Anaerobic Bacteria
Anaerobic spore-forming bacteria are a potential threat to contaminate raw milk because of the spores' resistance to heat and other adverse environmental conditions. The source of most spore-forming bacteria is soil contamination of forages.
Whether a spore population will increase during ensiled storage is dependent on the specific bacteria and the micro-environments that exist in the silage mass.
It is known that spores consumed by cows will pass through the digestive tract unaffected and will be excreted in the manure. Manure-fertilized crops or dirty bedding are possible sources of contamination (Driehuis, 2013).
Clostridium species can be segmented based on their protein and carbohydrate fermentation properties. Clostridia sporogenes are the predominant proteolytic clostridia found in silages and can ferment both protein and carbohydrates. Clostridium butyricum can ferment a wide range of carbohydrates but are unable to utilize proteins. Clostridium tyrobutyricum can ferment some limited carbohydrates but are the classic "butyric acid" bacteria in their ability to ferment lactic acid to acetic acid and butyric acid at a low pH (Driehuis, 2013).
C. tyrobutyricum can be transferred from silage to milk and can grow equally well in the low-pH, low-water activity, lactic acid-rich, nitrate-poor environments of either silage or cheese. Their potential to produce off-flavors and gas formation that leads to texture defects is why silage feeding is prohibited in certain regions of Europe where milk is destined for making hard cheeses (Driehuis, 2013).
The pathogen Clostridium botulinum (botulism) is rarely found in silage since it is much more sensitive to low pH than C. tyrobutyricum. It usually is not a contaminant unless the silage is contaminated with carcasses of birds or small mammals or the crop was fertilized with poultry manure, which is notorious for containing C. botulinum spores (Driehuis, 2013).
European research shows that concentrations of butyric acid bacteria spores in fresh crops vary with the level of soil contamination from 10 to 100 spores per gram.
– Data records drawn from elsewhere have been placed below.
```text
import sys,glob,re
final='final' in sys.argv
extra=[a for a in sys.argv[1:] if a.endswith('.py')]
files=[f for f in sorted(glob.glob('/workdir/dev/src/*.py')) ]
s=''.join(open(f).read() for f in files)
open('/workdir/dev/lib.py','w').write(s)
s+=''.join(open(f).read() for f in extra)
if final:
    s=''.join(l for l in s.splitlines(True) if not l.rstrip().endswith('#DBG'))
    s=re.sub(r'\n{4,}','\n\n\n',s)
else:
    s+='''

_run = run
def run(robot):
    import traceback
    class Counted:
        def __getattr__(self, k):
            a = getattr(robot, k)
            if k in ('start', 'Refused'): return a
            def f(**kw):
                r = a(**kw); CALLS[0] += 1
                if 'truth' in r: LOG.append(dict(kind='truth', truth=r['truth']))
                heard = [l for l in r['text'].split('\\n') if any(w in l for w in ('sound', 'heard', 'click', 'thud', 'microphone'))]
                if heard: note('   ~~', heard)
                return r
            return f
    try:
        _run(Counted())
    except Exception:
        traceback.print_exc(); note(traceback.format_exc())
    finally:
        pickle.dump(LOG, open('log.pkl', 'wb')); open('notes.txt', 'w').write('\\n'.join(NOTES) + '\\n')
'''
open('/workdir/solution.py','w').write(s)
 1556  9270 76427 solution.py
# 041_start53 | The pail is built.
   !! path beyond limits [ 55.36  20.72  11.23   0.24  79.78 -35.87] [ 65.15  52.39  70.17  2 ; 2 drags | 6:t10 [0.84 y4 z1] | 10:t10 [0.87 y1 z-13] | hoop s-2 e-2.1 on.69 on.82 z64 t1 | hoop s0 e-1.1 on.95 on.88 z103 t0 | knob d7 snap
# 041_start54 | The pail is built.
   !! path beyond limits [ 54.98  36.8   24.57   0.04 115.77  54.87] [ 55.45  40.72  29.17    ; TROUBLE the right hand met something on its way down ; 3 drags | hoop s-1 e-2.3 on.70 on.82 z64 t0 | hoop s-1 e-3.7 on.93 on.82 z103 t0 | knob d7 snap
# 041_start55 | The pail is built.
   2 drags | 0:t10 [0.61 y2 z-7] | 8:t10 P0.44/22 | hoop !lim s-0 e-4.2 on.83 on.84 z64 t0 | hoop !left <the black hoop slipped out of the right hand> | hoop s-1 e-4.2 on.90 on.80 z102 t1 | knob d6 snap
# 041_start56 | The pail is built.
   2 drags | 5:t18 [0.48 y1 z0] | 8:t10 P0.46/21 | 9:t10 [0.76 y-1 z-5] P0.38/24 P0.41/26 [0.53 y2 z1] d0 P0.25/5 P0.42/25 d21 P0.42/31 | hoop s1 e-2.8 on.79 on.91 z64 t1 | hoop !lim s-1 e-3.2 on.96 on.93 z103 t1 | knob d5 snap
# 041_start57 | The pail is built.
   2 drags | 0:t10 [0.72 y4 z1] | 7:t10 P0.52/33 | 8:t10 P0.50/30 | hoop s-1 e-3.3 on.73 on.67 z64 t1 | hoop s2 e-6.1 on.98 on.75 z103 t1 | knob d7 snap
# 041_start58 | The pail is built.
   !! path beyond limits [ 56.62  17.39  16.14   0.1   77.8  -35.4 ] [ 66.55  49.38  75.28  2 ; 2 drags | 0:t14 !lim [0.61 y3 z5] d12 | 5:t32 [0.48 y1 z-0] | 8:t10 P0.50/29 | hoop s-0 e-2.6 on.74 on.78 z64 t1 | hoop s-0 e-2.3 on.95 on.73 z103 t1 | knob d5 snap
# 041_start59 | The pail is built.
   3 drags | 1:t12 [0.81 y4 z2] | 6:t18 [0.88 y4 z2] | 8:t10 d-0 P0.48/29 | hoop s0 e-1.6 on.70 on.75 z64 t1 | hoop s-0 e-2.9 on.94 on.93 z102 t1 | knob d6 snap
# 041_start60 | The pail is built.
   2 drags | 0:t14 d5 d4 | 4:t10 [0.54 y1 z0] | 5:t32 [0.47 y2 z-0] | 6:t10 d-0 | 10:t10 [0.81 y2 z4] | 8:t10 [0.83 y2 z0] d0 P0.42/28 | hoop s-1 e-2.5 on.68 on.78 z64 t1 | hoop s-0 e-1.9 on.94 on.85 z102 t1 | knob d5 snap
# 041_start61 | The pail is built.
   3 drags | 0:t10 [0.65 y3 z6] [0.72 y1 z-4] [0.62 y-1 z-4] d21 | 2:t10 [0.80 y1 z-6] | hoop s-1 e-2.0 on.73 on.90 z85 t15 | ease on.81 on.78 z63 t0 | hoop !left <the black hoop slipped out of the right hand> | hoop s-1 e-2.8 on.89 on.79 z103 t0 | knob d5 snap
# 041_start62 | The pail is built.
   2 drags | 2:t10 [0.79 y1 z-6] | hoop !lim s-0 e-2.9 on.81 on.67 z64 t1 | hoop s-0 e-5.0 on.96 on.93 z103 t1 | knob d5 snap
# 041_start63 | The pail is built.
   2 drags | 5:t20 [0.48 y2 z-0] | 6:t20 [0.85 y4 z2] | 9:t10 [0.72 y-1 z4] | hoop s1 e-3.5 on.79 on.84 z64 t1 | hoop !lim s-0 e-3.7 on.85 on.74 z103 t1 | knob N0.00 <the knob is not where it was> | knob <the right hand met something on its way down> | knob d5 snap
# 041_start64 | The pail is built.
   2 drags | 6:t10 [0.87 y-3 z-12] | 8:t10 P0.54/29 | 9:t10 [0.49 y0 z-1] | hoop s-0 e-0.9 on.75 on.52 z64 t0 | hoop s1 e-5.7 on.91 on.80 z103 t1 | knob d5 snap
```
Data from the Netherlands show that the average concentrations in corn silage are about 0.5 log units lower than in grass, likely due to less soil contamination during harvest and the low buffering capacity, rapid lactic acid formation and low pH (3.8-4.0) in corn silage that discourages the growth of C. tyrobutyricum (Driehuis, 2013).
European researchers now think that increased concentrations of butyric acid bacteria are related to aerobic instability problems rather than anaerobic instability caused by insufficient pH decline during the initial fermentation that allowed the growth of C. tyrobutyricum. This is because more recent investigations show that high spore counts are from sections of the silage where yeast and molds were already actively increasing the silage temperature and pH.
The growth of strictly anaerobic C. tyrobutyricum in aerobically deteriorated sections of the storage structure is likely due to the various aerobic and anaerobic micro-environments that can exist simultaneously in the silage mass.
In the cascade of events leading to aerobic instability, acid-tolerant, lactate-assimilating yeast grows slowly as oxygen penetrates the silage face (Feedstuffs, Dec. 10, 2007). As the yeast population increases, their consumption of oxygen also increases, resulting in anaerobic niches with increased pH where C. tyrobutyricum can thrive (Driehuis, 2013).